Cihangir ellerini kaldırınca polis ona yaklaştı ve üzerini aradı. Belinde bulduğu silahı alarak dizlerinin üstünde yere oturttu ve ellerini arkadan kelepçeledi. Cihangir bana çevirdi bir kez daha bakışlarını. Yüzünde saçma bir gülümseme vardı, nasıl olur da bu kadar rahat olur anlamıyorum. Suç üstü yakalanmıştı sonuçta, kurtulmaz diyemiyorum ama kolay da olmayacaktır.

Onun bu bakışlarından rahatsız olduğumu hiç belli etmeden ve hiç korkmadan ona bakarken bir anda göz kırptı. Bu yüzden afallarken Cihangir’in arkasındaki polis, içeriye giren bir başka polise seslendi.

“Götürün bunları,” dedi, polis geldi ve Cihangir'in kolundan tuttu. Onu götürmek istedi ama Cihangir hareket etmedi, bana bakmaya devam etti. Az önceki gülümseme ve rahatlık biraz olsun yok olmuş gibiydi. Öyle bir bakıyordu ki şu an elleri bağlı olmasa beni kesin öldürürdü. Yanında polis olmasına güvendim ve ona yaklaşarak karşısında durdum.

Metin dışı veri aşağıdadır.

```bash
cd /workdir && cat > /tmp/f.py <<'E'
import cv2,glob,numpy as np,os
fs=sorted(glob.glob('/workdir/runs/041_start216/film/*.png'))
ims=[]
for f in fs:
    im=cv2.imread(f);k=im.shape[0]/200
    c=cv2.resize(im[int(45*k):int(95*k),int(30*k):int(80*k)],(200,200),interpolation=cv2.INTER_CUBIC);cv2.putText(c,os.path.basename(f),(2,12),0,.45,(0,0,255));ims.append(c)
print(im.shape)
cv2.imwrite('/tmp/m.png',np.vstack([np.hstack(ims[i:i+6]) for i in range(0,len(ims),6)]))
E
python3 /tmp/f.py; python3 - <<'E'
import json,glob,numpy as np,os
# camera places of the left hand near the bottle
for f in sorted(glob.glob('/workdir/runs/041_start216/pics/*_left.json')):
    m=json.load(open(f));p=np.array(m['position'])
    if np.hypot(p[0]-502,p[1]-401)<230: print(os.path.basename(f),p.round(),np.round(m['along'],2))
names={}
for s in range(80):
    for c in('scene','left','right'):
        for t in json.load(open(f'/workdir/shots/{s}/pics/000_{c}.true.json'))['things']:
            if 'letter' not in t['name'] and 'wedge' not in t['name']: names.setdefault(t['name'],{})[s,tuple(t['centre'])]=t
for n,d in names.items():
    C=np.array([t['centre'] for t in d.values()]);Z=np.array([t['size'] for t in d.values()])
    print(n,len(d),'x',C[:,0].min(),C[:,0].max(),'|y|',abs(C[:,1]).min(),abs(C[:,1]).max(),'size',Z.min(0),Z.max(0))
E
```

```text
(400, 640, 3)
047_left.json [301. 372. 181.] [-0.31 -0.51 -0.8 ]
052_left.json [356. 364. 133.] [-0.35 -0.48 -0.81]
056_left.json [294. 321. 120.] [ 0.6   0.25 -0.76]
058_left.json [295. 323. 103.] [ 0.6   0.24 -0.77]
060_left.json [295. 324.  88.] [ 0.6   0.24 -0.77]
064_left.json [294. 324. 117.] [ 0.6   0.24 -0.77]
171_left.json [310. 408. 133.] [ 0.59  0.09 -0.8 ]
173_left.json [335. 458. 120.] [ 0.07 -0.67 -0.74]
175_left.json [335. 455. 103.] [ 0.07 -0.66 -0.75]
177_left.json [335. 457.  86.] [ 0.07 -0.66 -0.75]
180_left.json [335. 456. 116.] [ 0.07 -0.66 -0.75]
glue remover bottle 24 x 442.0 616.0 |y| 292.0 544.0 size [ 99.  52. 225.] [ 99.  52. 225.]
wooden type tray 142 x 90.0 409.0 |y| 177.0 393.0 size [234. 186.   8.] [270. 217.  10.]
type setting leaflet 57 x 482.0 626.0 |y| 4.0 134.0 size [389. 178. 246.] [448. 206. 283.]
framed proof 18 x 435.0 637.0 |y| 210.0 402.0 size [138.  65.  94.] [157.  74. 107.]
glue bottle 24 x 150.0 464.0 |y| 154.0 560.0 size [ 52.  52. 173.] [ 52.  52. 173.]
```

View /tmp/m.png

“Sana senden kurtulacağımı söylemiştim.” Yüzündeki o alaylı bir ifade yeniden gün yüzüne çıktı, hâlâ neye güveniyordu anlamıyorum.

"Yürü hadi!" dedi polis ve Cihangir'i çekiştirdi, Cihangir gözünün ucuyla ona baktı.

"Bir dakika," dedi, gözlerini yeniden bana çevirdi ve kulağıma doğru eğildi, kimsenin duymayacağı şekilde konuştu.

“Bu burada bitmedi Cemre," dedi dümdüz bir ses tonuyla. "Geri döneceğime ve seni elimle koymuş gibi bulacağıma emin olabilirsin.”

“Hiçbir şey yapamazsın," dedim kendimden emin bir şekilde, geri çekildi ve gözlerimin içine baktı.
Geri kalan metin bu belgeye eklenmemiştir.